Op dezelfde manier zijn andere widgets aan het dashboard toe te voegen, naar wens groter of kleiner te maken of te verplaatsten. De Line Chart geeft bijvoorbeeld het verloop van een meetwaarde in de tijd aan.
Om een wijzer te maken van 0 tot 100 zijn de volgende stappen nodig:
Voeg de ‘gauge widget’ toe aan het dashboard
Kies met ‘Select variables’ de juiste sensor (device) en waarde (bv soil voor bodemvochtigheid)
Met ‘Save’ wordt de widget opgeslagen en getoond op het dashboard.
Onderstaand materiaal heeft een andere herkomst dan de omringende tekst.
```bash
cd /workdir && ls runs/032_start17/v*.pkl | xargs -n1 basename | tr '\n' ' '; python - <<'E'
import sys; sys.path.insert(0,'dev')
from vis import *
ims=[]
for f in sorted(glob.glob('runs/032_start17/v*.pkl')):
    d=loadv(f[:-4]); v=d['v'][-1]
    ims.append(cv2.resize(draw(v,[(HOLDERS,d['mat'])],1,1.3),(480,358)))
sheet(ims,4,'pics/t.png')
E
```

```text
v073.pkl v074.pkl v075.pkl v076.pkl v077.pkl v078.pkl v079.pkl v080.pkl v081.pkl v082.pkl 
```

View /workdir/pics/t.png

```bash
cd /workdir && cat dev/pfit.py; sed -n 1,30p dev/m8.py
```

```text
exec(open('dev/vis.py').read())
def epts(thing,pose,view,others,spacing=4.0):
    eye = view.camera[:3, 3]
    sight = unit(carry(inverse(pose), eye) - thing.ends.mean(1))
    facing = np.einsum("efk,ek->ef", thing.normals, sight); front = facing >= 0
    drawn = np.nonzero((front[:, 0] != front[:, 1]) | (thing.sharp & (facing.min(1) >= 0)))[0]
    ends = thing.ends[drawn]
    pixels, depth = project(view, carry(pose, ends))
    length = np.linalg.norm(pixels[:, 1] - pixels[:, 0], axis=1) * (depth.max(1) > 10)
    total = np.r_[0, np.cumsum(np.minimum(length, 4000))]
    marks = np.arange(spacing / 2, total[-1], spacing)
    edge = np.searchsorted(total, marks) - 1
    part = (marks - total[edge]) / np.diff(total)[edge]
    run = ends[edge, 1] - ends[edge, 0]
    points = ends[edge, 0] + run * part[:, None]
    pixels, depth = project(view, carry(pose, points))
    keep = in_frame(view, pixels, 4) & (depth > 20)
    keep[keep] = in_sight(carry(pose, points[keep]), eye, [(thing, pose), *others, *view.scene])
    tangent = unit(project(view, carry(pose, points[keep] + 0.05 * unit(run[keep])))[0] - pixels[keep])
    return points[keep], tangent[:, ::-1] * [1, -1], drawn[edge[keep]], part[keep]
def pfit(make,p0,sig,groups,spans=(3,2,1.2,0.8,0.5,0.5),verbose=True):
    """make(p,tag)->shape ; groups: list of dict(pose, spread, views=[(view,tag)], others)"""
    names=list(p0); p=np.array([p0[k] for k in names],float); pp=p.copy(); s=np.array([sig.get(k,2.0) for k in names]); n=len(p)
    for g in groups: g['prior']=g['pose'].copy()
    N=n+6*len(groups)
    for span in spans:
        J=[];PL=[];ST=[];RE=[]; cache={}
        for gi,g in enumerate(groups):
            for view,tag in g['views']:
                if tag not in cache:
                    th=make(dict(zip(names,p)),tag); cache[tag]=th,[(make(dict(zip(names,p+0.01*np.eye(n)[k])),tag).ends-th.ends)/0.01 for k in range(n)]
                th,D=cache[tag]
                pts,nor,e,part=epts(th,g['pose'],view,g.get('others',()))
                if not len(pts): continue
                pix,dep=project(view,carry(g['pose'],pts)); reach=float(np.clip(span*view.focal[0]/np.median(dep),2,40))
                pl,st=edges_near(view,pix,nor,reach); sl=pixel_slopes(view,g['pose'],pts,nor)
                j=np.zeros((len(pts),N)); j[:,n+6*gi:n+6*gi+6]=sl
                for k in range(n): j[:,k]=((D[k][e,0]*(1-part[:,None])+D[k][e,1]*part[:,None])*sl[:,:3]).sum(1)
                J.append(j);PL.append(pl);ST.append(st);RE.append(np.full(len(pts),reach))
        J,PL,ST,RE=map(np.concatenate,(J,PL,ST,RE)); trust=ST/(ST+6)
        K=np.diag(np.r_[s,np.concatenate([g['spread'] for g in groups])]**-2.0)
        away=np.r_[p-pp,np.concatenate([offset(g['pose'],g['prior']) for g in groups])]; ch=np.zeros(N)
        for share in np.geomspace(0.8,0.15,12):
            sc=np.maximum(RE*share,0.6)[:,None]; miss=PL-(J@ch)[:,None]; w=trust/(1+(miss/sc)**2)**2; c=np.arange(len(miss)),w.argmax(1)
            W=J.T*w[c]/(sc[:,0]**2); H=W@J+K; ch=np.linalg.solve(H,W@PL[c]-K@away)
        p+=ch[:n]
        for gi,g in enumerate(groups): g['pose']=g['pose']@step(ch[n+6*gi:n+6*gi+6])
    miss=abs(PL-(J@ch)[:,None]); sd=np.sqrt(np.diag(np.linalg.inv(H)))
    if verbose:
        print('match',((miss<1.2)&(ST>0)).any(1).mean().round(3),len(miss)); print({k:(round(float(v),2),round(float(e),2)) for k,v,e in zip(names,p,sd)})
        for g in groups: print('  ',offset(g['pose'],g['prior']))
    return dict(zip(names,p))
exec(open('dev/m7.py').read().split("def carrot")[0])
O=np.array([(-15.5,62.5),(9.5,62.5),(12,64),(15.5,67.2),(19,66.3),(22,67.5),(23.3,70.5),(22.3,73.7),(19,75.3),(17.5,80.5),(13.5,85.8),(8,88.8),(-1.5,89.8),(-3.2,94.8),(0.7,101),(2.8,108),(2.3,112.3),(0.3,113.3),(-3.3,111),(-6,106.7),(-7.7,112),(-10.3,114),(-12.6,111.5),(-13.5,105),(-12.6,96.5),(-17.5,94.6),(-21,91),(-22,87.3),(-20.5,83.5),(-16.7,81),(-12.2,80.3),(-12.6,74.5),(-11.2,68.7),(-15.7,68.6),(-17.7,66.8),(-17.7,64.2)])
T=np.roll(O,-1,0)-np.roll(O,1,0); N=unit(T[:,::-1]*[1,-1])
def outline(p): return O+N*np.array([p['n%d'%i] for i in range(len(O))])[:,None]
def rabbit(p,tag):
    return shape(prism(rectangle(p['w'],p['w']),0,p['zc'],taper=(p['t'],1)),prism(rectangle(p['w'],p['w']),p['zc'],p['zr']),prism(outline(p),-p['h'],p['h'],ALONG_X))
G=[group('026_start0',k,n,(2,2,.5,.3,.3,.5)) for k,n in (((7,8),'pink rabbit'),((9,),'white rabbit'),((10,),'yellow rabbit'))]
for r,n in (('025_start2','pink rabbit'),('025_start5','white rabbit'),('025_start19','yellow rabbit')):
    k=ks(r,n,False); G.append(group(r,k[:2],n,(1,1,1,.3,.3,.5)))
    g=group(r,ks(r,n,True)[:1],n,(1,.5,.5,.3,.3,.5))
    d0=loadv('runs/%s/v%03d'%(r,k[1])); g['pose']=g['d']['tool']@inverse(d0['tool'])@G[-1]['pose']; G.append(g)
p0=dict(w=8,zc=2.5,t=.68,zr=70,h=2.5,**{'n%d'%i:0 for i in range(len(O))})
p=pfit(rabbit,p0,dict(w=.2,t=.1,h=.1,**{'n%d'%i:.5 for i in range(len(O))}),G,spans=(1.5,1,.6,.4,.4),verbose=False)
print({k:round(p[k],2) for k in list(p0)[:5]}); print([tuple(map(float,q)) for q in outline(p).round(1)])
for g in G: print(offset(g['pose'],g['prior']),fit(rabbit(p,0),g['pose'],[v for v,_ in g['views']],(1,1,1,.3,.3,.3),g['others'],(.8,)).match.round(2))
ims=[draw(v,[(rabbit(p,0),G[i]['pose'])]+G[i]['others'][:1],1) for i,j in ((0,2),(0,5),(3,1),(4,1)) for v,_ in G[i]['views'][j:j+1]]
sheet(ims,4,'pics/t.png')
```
In het ‘Appearance menu’ kun je aanpassingen maken voor wat betreft kleur, lettertype etc.
De widget is altijd aan te passen met de drie puntjes rechtsboven
Toegang tot het dashboard
Om zonder in te loggen het dashboard te tonen is het mogelijk om een publieke link te maken. Ga hiervoor als het dashboard getoond wordt naar het ‘hamburger’ menu linksboven.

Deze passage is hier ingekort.